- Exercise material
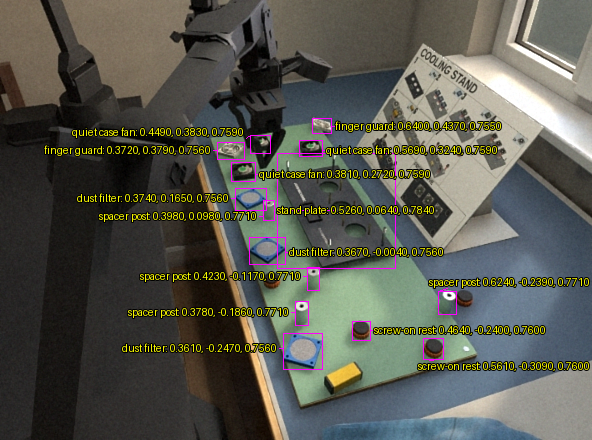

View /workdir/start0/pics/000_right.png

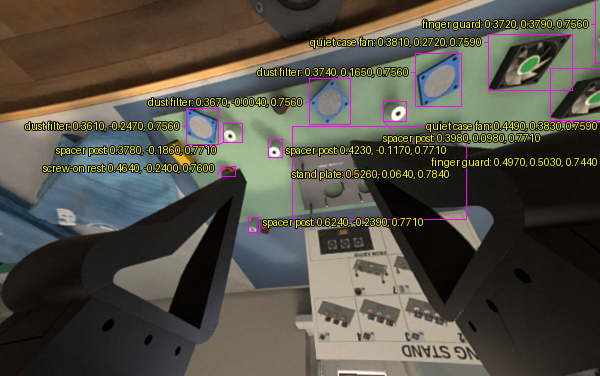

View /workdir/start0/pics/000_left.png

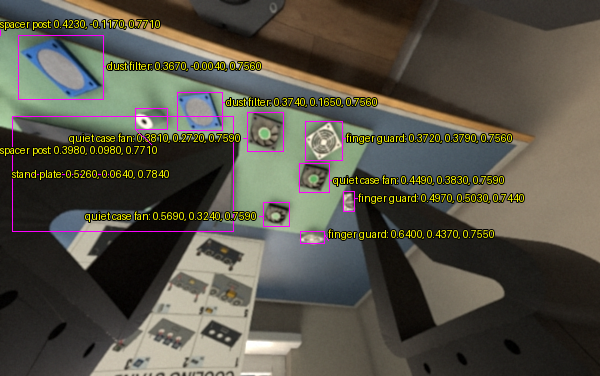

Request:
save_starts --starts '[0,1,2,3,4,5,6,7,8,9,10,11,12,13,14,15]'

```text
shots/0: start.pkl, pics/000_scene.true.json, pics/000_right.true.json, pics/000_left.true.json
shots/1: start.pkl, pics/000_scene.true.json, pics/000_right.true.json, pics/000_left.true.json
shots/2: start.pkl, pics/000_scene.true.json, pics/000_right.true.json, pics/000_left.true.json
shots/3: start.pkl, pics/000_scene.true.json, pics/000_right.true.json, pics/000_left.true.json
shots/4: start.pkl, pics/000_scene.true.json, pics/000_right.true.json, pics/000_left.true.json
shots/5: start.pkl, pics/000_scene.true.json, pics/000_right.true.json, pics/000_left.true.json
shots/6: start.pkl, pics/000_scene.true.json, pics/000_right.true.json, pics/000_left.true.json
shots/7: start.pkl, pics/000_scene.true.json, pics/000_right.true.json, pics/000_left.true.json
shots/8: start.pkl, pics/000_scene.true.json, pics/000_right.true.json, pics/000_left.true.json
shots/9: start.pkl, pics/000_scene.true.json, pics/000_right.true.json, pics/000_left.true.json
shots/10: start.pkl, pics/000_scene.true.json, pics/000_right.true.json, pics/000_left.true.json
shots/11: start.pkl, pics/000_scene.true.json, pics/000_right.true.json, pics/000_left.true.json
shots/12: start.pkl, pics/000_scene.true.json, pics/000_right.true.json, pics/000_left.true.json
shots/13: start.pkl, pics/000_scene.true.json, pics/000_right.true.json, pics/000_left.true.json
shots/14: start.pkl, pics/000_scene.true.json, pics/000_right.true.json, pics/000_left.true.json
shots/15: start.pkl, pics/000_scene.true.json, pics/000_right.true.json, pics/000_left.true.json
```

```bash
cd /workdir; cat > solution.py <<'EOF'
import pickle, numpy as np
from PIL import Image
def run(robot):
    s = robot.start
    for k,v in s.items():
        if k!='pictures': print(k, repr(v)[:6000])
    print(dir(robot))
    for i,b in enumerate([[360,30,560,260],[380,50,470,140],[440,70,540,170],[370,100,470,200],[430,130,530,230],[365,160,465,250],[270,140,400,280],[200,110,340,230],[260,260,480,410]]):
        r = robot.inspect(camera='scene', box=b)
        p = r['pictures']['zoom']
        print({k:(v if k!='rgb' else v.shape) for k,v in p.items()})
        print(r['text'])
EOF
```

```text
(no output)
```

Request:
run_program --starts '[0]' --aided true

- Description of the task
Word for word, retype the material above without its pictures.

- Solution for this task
View /workdir/start0/pics/000_right.png


View /workdir/start0/pics/000_left.png


Request:
save_starts --starts '[0,1,2,3,4,5,6,7,8,9,10,11,12,13,14,15]'

```text
shots/0: start.pkl, pics/000_scene.true.json, pics/000_right.true.json, pics/000_left.true.json
shots/1: start.pkl, pics/000_scene.true.json, pics/000_right.true.json, pics/000_left.true.json
shots/2: start.pkl, pics/000_scene.true.json, pics/000_right.true.json, pics/000_left.true.json
shots/3: start.pkl, pics/000_scene.true.json, pics/000_right.true.json, pics/000_left.true.json
shots/4: start.pkl, pics/000_scene.true.json, pics/000_right.true.json, pics/000_left.true.json
shots/5: start.pkl, pics/000_scene.true.json, pics/000_right.true.json, pics/000_left.true.json
shots/6: start.pkl, pics/000_scene.true.json, pics/000_right.true.json, pics/000_left.true.json
shots/7: start.pkl, pics/000_scene.true.json, pics/000_right.true.json, pics/000_left.true.json
shots/8: start.pkl, pics/000_scene.true.json, pics/000_right.true.json, pics/000_left.true.json
shots/9: start.pkl, pics/000_scene.true.json, pics/000_right.true.json, pics/000_left.true.json
shots/10: start.pkl, pics/000_scene.true.json, pics/000_right.true.json, pics/000_left.true.json
shots/11: start.pkl, pics/000_scene.true.json, pics/000_right.true.json, pics/000_left.true.json
shots/12: start.pkl, pics/000_scene.true.json, pics/000_right.true.json, pics/000_left.true.json
shots/13: start.pkl, pics/000_scene.true.json, pics/000_right.true.json, pics/000_left.true.json
shots/14: start.pkl, pics/000_scene.true.json, pics/000_right.true.json, pics/000_left.true.json
shots/15: start.pkl, pics/000_scene.true.json, pics/000_right.true.json, pics/000_left.true.json
```

```bash
cd /workdir; cat > solution.py <<'EOF'
import pickle, numpy as np
from PIL import Image
def run(robot):
    s = robot.start
    for k,v in s.items():
        if k!='pictures': print(k, repr(v)[:6000])
    print(dir(robot))
    for i,b in enumerate([[360,30,560,260],[380,50,470,140],[440,70,540,170],[370,100,470,200],[430,130,530,230],[365,160,465,250],[270,140,400,280],[200,110,340,230],[260,260,480,410]]):
        r = robot.inspect(camera='scene', box=b)
        p = r['pictures']['zoom']
        print({k:(v if k!='rgb' else v.shape) for k,v in p.items()})
        print(r['text'])
EOF
```

```text
(no output)
```

Request:
run_program --starts '[0]' --aided true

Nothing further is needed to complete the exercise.